There is certainly something worrying about what passes for political debate and legitimate protest today, but the language of “civility” and “incivility,” as it is often used in this context, is part of the problem. It blurs a crucial distinction and muddies the waters.
Blurring lines and crossing them
In an article for The Atlantic, “Protest Isn’t Civil,” staff writer Vann R. Newkirk II states that “demands for civility function primarily to stifle the frustrations of those currently facing real harm.”
To support this claim, Newkirk cites two recent occasions in which individuals were publicly admonished for “incivility.” One is the incident in which Stephanie Wilkinson, the owner of the Red Hen restaurant in Lexington, Virginia, refused to serve White House press secretary Sarah Huckabee Sanders because Wilkinson was opposed to the administration’s policies, including its position against transgender people in the military. A statement by The Washington Post’s editorial board, “Let the Trump Team Eat In Peace,” criticized Wilkinson’s action as “uncivil.”
Also rebuked for “incivility” was Representative Maxine Waters. Waters was angry over family separations at the border caused by the Trump administration’s “zero-tolerance” policy and, according to Newkirk, she “endorsed Red Hen tactics as a tool for pressuring senior administration officials.” But consider what Representative Waters told a crowd of her supporters:
If you see anybody from [Trump’s] cabinet in a restaurant, in a department store, at a gasoline station, you get out and you create a crowd, and you push back on them, and you tell them they’re not welcome anymore, anywhere. [Emphasis added]
Waters’s call for harassment and intimidation is in an entirely different category from Wilkinson’s action — and classifying both as “incivility” simply whitewashes the call for intimidation with a safely unintimidating term.

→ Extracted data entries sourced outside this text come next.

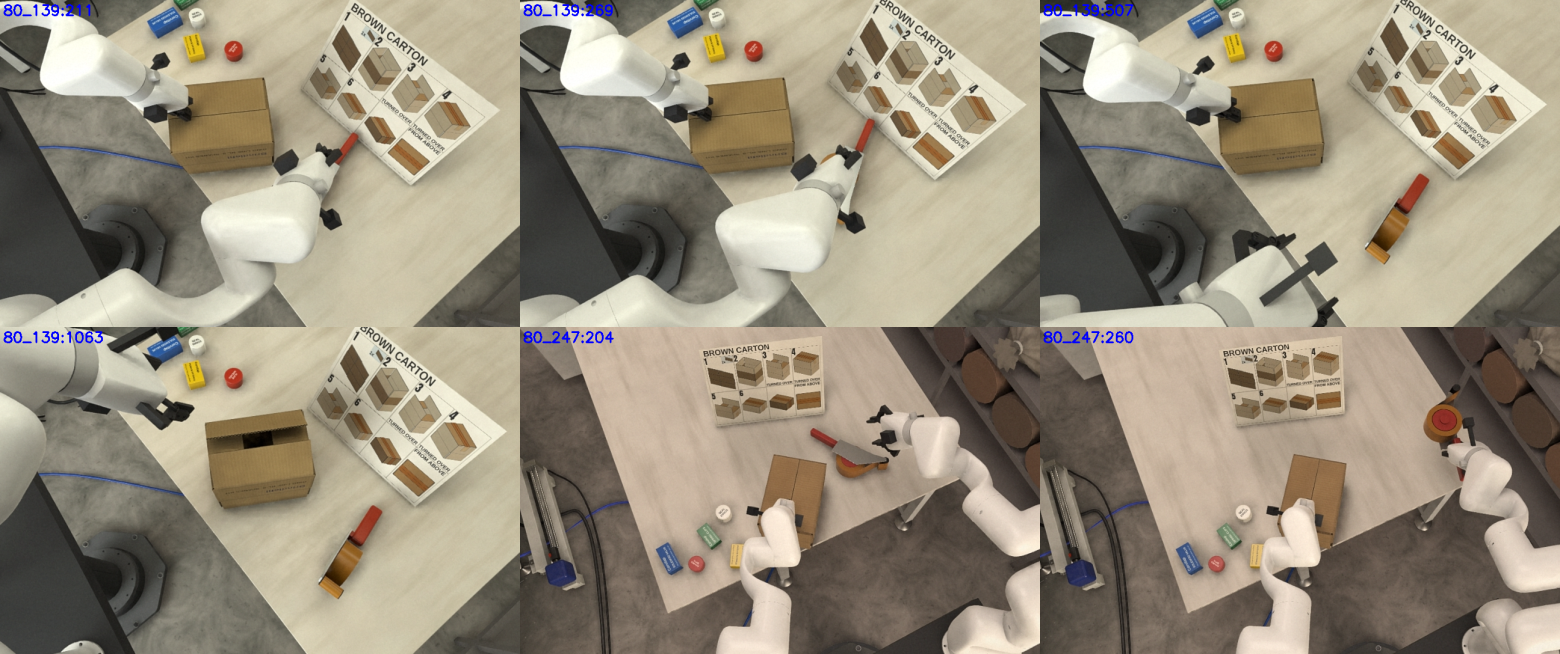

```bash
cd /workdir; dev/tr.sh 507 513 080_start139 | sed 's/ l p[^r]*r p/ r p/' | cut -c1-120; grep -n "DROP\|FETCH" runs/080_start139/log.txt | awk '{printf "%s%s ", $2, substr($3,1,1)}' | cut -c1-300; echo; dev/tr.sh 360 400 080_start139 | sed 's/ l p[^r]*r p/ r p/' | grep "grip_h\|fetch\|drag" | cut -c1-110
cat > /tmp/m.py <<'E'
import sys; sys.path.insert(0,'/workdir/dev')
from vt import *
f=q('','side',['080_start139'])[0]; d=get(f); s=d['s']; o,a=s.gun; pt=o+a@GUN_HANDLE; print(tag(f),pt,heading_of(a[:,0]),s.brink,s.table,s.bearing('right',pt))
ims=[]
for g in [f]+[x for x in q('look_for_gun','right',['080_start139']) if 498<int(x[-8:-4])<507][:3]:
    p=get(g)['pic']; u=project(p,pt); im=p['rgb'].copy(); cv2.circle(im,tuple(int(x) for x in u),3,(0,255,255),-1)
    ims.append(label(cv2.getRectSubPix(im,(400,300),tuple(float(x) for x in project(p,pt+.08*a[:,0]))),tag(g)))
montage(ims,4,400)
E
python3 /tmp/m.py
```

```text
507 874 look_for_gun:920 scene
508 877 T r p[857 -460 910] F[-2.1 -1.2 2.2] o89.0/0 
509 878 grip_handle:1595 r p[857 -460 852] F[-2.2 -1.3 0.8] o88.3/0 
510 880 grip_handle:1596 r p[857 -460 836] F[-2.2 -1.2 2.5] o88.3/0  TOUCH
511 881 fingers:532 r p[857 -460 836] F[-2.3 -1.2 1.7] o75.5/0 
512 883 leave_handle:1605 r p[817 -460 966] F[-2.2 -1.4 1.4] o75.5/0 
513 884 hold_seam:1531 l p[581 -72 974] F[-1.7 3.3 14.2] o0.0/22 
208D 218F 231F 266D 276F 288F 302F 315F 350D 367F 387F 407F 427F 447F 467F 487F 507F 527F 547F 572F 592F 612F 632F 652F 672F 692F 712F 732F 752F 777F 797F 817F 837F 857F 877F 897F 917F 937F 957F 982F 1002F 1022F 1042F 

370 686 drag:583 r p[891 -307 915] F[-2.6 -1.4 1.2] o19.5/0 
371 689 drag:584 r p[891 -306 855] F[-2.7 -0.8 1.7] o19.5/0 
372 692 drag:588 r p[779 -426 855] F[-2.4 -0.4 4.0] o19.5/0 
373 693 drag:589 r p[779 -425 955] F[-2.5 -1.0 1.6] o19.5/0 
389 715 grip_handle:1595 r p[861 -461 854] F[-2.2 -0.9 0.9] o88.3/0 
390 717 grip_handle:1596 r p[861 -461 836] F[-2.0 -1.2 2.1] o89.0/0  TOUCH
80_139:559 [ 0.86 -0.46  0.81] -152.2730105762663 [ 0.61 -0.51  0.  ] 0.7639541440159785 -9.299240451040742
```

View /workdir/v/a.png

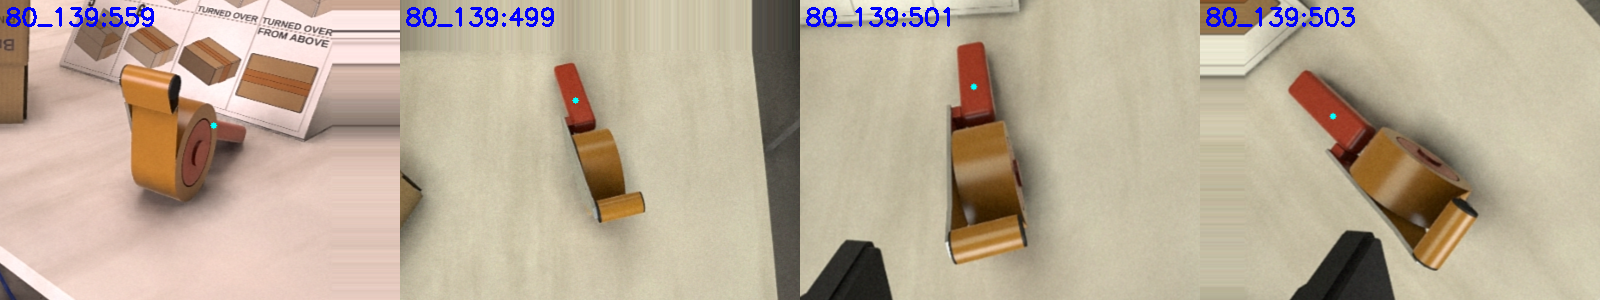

Observe what such physical intimidation tactics look like in practice. Watch the video of the activists who “created a crowd” around Senator Ted Cruz and his wife in a D.C. restaurant. Or the video of a crowd of activists chanting and yelling at Homeland Security Secretary Kirstjen Nielsen while she dined. Or the video of people accosting Florida attorney general Pam Bondi as she leaves a movie theater. Or the protest outside the home of Fox News host Tucker Carlson, in which a group of protesters chanted, among other things, “We know where you sleep at night.” Such acts are intimidating, and not just toward the individuals being targeted.1
Waters should be rebuked — not for “incivility,” but for advocating the use of physical intimidation for political ends. In an article for The Atlantic, “Left-Wing Protests Are Crossing the Line,” journalism professor Peter Beinart rightly warns of the danger these intimidation tactics pose.
Whatever the merits of the causes they promote, they are embracing methods that are deeply corrosive. . . . When [activists] prevail, the approaches they embraced in opposition to power deeply shape how they exercise it themselves. And the protesters harassing prominent conservatives during their private lives have crossed a dangerous line.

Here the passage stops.